Scout may, as the story implies, get some political gossip from Gower, but I think TV3's political editor would need to be very careful about that. They're citing TMZ as an influence, so they may be in the market for paparazzi. But I can't see them having the bank to compete with the women's mags there. Maybe they'll move into some of the scuttlebutt space surrendered by a somewhat chastened Cameron Slater, but in more of a "Guess Who Don't Sue" vein.

But the more I look at it, the more I see Scout as a cog in the Mediaworks machine; recursively making media about Mediaworks assets. As Day reports: "Bachelor star Art Green has signed on to do a series, and Bella Henry (Paul Henry's daughter) will host a show about Tinder dating called Bella Finds a Fella." Its output will be fed into Mediaworks news properties and breakfast radio shows and it'll get the inside running on whatever Mediaworks Nine Live is touring. That's essentially the model at Mediaworks now.

As a joint venture between Mediaworks and Glucina, Scout will presumably be outside the bailiwick of news chief Mark Jennings, which possibly comes as a relief to Jennings and his journalists.
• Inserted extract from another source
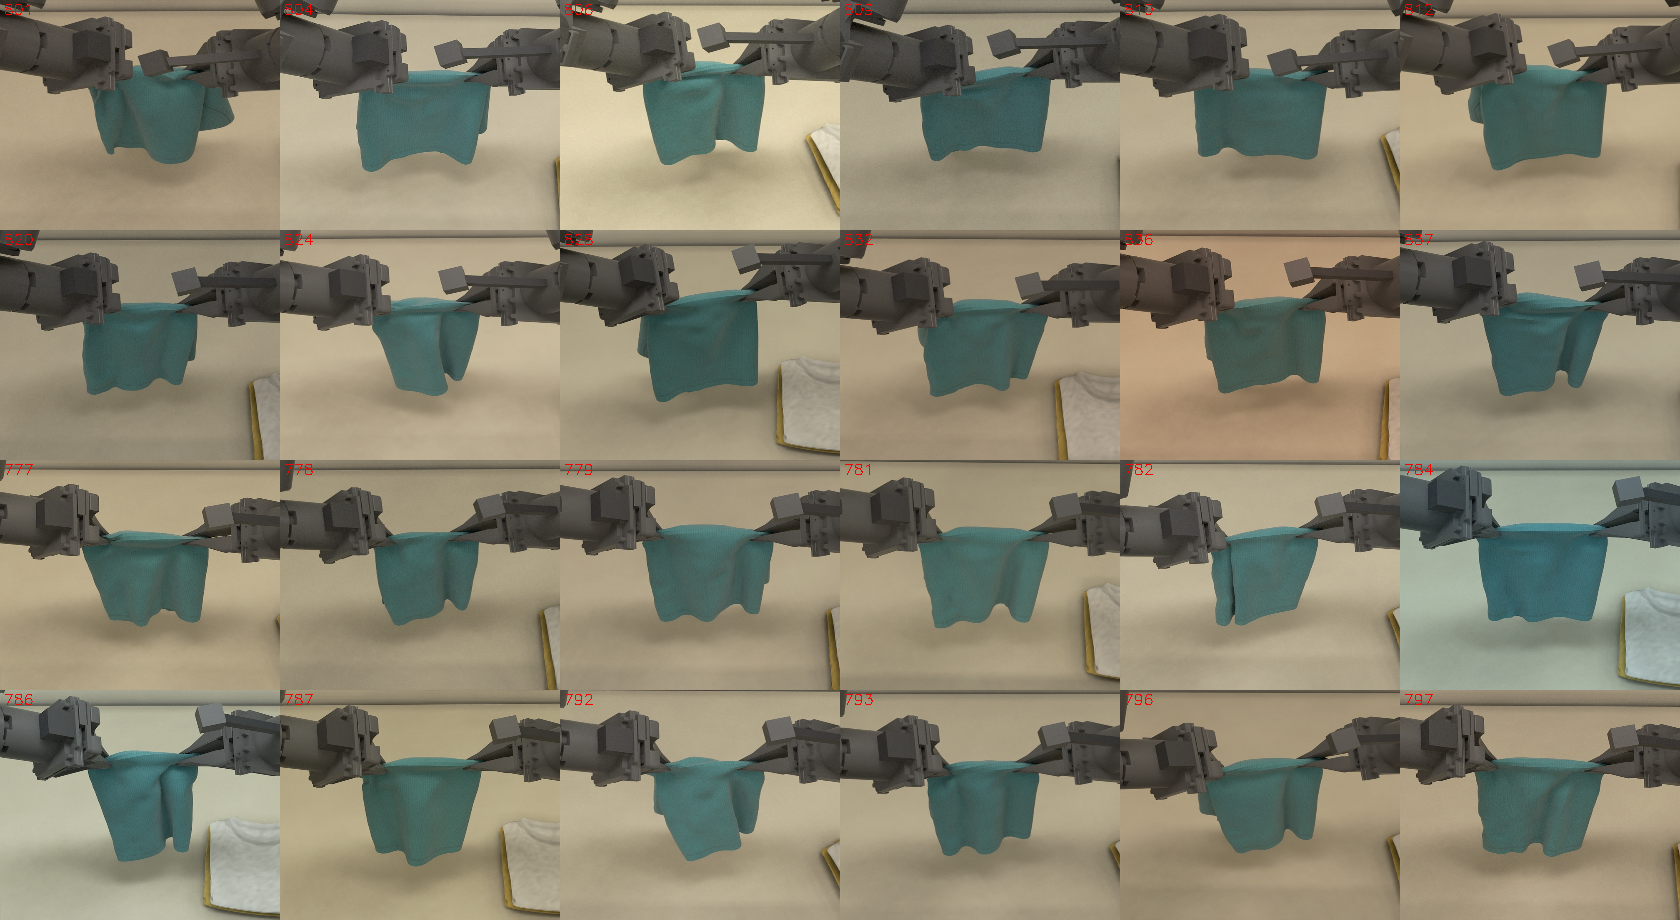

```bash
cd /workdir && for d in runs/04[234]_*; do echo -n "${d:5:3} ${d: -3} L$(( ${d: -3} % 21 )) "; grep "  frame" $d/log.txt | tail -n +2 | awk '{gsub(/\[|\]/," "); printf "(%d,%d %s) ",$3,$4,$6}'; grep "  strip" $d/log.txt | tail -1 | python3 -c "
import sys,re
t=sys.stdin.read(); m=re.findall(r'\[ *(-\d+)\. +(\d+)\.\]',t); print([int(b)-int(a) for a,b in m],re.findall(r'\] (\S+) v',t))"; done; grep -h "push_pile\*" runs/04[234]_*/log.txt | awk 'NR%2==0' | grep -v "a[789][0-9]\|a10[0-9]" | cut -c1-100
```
It may come in under Julie Christie's self-appointed role as acting manager of TV and video strategy, which you'd think would loosen its ethical boundaries somewhat.

But Day's otherwise very good story leaves hanging one tidbit any gossip site would surely seize on. How does a 42 year-old woman who's had a part-time job at a newspaper and a PR company with no clients afford lately to buy a "big" house in Ponsonby and invest in a new media joint venture?